Chicago Adopts “Fair Work Week Ordinance”
Expansive Law Aimed at Predictive Scheduling for Workers, Limiting Employers’ Ability to Unilaterally Change Work Hours
On July 24, 2019, the City of Chicago enacted the “Fair Work Week Ordinance,” requiring that many businesses provide workers with up to two-weeks advance notice of their work hours and schedules. The FWW Ordinance becomes effective on July 1, 2020, and will require employers from a broad spectrum of industries to set most employee schedules at least 10 days in advance.
Subject to some exceptions, if the employer changes the schedule after posting, then it must also provide the employee with “predictability pay” in the amount of one hour of pay. If a change is made within 24 hours of the shift, the employee would be entitled to at least 50 percent of the employee’s regular rate for any scheduled hours not worked due to the change. Employees will also have the right to decline hours which are scheduled within 10 hours after the end of the previous day’s shift. Thus, if an employee agrees to work a shift beginning less than 10 hours after the end of the employee’s last shift, for that shift the employee must be paid 1.25 times the employee’s otherwise regular rate of pay. The Ordinance is expected to have a significant impact on industries where “variable” schedules are most common, including the hospitality, retail, and food and beverage industries.
The FWW Ordinance will apply to businesses having at least 100 global employees, 50 of whom are eligible to be covered by the city’s scheduling rules. Nonprofits will be covered if they have more than 250 employees, 50 of whom primarily work in Chicago. Restaurants must have at least 250 workers and more than 30 locations globally to be covered by the Ordinance (excluding certain smaller restaurants operating under a single franchise). Workers who earn less than $26 per hour or $50,000 per year will be “Covered Workers” under the Ordinance, whereas covered employers will include those in the building services, healthcare, hotels, manufacturing, retail, and warehouse services.
Covered employers must also provide new employees covered by the law with a written estimate of the employee’s projected days and hours of work for the first 90 days of employment, including average hours per week, expected days and times or shifts that the employee can expect to work (or not work), and whether on-call shifts are expected.
The Ordinance includes some limited exceptions.
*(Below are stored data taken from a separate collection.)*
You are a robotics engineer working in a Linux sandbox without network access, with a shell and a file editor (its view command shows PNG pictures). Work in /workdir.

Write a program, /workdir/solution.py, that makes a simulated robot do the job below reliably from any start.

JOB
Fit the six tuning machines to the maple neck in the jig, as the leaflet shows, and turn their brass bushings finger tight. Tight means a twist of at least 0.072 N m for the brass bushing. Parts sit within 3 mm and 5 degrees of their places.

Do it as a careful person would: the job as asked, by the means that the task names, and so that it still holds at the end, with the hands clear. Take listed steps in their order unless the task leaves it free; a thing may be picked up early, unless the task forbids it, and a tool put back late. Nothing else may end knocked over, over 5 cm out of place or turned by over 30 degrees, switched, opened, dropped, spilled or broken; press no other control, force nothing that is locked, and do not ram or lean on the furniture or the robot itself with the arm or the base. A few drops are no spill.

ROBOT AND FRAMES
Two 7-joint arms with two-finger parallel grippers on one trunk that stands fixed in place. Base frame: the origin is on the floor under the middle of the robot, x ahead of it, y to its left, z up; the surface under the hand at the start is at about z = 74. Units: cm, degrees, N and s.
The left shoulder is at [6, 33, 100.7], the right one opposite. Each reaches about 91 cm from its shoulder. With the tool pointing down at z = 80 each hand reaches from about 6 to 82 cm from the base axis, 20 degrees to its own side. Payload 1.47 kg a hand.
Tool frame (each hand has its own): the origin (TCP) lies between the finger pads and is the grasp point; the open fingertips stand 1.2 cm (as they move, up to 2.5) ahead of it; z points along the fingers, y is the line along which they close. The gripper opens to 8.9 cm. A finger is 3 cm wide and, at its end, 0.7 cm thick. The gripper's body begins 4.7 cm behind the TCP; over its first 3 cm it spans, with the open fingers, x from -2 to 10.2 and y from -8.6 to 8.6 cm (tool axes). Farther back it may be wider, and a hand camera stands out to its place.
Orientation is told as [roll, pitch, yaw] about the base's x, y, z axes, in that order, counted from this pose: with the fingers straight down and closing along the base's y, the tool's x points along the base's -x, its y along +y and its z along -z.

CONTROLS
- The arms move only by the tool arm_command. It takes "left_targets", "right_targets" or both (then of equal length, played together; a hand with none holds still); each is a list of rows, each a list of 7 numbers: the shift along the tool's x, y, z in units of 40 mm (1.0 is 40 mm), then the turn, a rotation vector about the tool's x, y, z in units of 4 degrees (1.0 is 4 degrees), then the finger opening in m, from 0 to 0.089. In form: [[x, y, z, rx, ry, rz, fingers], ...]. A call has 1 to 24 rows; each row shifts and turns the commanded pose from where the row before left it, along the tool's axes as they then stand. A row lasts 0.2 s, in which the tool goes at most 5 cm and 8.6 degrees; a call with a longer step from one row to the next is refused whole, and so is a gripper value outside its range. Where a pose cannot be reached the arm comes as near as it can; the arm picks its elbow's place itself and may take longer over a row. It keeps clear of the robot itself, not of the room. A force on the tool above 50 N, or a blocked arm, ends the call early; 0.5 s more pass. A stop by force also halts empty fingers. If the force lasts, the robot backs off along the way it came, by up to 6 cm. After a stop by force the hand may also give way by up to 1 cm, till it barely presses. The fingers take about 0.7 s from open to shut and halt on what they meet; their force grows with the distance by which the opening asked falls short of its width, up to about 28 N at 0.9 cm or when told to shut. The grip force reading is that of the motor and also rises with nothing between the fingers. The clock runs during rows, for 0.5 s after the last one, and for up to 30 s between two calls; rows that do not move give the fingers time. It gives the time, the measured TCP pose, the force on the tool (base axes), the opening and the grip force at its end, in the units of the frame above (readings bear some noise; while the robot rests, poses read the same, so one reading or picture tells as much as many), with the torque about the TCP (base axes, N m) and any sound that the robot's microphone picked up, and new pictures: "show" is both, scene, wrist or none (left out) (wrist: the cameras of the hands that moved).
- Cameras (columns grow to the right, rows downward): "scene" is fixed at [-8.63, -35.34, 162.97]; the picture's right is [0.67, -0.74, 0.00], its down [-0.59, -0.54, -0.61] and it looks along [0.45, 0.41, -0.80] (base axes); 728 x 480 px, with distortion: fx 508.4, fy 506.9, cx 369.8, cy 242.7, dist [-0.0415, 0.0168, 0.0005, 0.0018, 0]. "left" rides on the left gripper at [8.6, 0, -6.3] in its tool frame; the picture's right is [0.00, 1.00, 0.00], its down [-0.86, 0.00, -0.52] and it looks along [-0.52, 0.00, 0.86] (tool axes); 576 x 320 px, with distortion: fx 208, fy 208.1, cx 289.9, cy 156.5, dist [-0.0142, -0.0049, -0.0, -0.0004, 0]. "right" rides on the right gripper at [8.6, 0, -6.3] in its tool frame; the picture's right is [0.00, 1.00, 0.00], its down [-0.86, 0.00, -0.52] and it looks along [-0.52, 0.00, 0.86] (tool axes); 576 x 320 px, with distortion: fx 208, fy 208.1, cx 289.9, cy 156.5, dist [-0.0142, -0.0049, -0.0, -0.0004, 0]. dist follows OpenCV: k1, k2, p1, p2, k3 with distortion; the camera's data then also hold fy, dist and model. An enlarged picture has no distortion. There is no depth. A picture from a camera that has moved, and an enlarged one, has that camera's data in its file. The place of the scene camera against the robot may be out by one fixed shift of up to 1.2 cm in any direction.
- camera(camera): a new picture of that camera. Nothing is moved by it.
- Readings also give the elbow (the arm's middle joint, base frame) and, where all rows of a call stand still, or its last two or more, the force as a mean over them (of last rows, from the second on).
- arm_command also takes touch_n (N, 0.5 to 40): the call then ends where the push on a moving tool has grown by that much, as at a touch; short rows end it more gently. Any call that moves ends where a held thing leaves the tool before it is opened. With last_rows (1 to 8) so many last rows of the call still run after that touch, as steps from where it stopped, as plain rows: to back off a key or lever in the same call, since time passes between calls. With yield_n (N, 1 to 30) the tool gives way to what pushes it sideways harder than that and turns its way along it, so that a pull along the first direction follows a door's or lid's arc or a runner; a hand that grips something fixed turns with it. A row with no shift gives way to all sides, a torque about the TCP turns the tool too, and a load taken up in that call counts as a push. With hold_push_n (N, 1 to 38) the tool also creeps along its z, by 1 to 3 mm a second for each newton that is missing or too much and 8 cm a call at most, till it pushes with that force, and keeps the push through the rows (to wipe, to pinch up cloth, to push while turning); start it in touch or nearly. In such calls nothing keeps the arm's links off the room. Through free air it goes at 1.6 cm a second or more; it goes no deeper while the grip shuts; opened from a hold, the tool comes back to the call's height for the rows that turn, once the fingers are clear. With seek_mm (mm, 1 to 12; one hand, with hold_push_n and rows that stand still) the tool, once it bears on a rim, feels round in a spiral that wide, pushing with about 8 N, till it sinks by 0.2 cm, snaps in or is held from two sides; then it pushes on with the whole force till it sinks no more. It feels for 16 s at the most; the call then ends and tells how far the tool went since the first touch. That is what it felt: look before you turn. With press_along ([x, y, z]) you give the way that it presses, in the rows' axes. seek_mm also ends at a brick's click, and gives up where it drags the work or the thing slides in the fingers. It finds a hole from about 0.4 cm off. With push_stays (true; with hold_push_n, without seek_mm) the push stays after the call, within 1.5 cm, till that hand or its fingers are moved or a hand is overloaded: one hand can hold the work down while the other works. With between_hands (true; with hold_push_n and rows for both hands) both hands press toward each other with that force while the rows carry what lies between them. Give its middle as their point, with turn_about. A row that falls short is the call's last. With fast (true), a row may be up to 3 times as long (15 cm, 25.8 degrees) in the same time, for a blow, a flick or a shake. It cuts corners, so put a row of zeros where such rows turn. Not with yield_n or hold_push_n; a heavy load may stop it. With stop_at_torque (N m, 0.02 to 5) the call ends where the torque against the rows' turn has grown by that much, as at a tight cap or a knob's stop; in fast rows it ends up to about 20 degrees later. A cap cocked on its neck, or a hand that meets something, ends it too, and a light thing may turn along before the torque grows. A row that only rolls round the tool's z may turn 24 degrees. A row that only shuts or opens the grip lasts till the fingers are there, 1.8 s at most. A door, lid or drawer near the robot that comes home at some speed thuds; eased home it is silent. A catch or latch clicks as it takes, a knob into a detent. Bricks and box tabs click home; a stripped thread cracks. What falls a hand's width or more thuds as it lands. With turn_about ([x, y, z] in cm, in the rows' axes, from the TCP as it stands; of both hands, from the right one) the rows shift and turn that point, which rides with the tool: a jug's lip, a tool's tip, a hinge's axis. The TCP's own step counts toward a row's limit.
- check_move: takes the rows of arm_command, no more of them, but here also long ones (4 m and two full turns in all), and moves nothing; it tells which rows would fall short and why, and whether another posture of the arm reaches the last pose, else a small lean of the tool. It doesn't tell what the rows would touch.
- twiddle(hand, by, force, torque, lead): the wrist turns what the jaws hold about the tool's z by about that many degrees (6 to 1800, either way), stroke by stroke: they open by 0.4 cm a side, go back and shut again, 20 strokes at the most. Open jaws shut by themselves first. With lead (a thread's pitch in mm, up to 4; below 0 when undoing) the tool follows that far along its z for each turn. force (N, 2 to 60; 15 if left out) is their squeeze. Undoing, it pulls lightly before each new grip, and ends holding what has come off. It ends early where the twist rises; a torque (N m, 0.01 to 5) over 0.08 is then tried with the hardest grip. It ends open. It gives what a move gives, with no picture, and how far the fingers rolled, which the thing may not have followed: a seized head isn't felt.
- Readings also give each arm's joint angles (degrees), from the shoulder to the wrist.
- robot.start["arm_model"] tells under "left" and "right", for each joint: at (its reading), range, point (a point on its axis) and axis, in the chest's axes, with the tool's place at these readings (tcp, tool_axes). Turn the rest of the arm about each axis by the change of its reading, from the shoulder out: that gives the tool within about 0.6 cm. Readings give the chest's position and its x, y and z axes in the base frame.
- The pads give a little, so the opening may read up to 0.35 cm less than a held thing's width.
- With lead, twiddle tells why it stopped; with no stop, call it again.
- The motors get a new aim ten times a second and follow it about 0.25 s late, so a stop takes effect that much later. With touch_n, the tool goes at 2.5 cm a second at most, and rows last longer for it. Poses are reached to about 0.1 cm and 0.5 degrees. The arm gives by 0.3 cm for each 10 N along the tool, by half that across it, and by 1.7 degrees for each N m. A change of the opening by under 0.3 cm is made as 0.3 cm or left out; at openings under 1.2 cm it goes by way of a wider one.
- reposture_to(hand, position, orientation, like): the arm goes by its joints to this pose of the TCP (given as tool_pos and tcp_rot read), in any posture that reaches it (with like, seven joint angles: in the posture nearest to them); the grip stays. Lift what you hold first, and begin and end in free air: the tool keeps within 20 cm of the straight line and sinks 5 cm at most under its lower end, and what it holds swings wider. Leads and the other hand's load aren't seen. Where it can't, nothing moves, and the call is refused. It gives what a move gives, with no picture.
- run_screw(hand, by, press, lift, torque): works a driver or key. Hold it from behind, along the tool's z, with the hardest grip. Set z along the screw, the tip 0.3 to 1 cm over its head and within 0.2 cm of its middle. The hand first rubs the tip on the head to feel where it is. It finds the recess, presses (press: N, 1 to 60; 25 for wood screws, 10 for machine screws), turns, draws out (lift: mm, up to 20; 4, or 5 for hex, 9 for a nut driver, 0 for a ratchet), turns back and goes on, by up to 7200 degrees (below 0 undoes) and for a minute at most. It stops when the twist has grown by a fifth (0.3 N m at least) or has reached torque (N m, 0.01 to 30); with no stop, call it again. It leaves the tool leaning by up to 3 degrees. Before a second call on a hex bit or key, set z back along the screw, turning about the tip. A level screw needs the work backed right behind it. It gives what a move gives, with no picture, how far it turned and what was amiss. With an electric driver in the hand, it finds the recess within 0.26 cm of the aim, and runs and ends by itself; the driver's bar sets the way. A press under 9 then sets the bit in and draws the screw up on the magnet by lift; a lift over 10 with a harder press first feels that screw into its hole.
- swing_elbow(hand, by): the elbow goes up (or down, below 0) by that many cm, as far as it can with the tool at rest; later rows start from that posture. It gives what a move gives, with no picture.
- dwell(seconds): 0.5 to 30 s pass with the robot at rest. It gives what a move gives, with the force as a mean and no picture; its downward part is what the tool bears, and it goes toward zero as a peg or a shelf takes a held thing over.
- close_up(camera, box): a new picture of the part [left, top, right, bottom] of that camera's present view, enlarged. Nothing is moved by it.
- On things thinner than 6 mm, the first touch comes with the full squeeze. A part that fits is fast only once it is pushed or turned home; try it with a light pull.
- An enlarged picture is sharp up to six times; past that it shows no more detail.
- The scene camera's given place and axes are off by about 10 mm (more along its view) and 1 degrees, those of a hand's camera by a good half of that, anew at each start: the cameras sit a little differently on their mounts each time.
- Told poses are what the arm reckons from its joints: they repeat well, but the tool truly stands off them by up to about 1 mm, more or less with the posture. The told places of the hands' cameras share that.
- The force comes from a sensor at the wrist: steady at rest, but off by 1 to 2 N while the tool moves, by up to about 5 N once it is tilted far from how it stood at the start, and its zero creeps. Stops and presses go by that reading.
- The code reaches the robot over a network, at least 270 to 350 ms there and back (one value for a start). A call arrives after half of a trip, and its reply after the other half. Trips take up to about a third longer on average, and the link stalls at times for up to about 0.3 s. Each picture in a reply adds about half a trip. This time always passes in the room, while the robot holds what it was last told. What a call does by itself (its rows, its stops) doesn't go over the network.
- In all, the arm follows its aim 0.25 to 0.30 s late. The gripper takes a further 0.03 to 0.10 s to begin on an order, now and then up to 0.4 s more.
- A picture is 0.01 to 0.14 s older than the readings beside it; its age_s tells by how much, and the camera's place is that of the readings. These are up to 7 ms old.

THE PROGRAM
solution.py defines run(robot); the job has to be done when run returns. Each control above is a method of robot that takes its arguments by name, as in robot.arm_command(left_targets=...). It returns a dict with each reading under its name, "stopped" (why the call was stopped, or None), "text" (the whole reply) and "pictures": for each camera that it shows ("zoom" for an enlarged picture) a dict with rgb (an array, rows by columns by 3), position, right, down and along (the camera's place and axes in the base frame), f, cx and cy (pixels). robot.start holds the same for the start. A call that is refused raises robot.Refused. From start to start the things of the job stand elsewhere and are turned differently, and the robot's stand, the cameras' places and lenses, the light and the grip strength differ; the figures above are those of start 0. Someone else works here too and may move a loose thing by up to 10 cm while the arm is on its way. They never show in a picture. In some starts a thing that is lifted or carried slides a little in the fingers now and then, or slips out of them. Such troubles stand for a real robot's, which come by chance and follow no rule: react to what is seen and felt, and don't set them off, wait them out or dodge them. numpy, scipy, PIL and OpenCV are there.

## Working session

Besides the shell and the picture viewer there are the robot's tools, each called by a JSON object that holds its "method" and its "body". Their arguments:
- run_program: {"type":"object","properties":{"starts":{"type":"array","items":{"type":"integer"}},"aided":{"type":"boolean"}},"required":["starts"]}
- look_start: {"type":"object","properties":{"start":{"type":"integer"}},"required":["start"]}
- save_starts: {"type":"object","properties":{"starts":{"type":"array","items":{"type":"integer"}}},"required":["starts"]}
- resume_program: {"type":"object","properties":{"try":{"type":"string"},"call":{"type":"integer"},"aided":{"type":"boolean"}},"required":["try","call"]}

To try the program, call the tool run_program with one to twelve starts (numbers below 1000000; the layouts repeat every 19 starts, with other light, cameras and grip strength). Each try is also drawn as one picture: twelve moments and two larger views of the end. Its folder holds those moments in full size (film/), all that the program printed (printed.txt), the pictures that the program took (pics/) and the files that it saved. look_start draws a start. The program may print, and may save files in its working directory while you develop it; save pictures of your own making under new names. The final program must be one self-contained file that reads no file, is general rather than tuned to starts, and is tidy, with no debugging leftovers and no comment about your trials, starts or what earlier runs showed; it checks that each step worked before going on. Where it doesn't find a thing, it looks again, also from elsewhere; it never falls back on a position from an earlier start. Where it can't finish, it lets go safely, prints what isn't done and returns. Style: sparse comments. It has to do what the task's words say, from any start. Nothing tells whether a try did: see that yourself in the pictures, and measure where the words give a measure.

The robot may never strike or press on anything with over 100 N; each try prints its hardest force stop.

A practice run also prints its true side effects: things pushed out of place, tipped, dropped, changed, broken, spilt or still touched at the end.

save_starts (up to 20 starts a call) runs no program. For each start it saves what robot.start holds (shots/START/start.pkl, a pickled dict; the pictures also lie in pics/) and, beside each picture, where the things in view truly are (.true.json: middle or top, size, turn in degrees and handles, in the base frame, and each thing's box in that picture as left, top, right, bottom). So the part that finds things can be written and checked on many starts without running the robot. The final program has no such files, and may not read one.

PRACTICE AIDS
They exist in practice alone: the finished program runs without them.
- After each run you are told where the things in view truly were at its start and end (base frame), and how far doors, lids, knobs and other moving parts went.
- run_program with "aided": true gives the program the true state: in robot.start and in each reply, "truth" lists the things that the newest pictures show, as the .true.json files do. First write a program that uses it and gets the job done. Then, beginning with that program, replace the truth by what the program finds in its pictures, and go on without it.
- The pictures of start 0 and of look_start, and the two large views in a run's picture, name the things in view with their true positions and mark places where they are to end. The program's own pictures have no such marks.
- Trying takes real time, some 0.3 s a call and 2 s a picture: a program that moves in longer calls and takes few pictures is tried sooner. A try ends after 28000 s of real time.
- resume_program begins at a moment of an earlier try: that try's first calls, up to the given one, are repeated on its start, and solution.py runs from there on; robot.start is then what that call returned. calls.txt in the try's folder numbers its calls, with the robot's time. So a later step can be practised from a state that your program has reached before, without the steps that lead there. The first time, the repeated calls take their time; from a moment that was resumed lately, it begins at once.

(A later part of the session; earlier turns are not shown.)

For example, mutually agreed-upon work schedule changes and shift trades between covered employees will not ordinarily violate the Ordinance. The Ordinance also excludes scheduling changes for emergencies for manufacturing and health care employers, such as power outages and blizzards, and disciplinary actions against workers which result in a loss of hours. The Ordinance also carves out an exception for unionized workforces. The Ordinance provides that its requirements may be waived in a collective bargaining agreement if explicitly stated in clear and unambiguous terms.
The penalties for violating the Ordinance include fines of up to $500 for each violation. Although the Ordinance allows private lawsuits for enforcement, as well, an employee must exhaust of various administrative steps prior to doing so, including providing notice to the City of Chicago’s Department of Consumer Protection and Business Affairs, after which the employer has an opportunity to correct the issue before an employee can file a lawsuit.
Chicago becomes the latest of several municipalities with legislation of this type, including New York City, Philadelphia, San Francisco, and Oregon. However, Chicago’s Ordinance is arguably the most expansive of its kind. Employers operating in Chicago should act now to begin formulating a plan to ensure compliance with the Ordinance and minimize its impact, including reviewing existing scheduling policies and making any appropriate updates.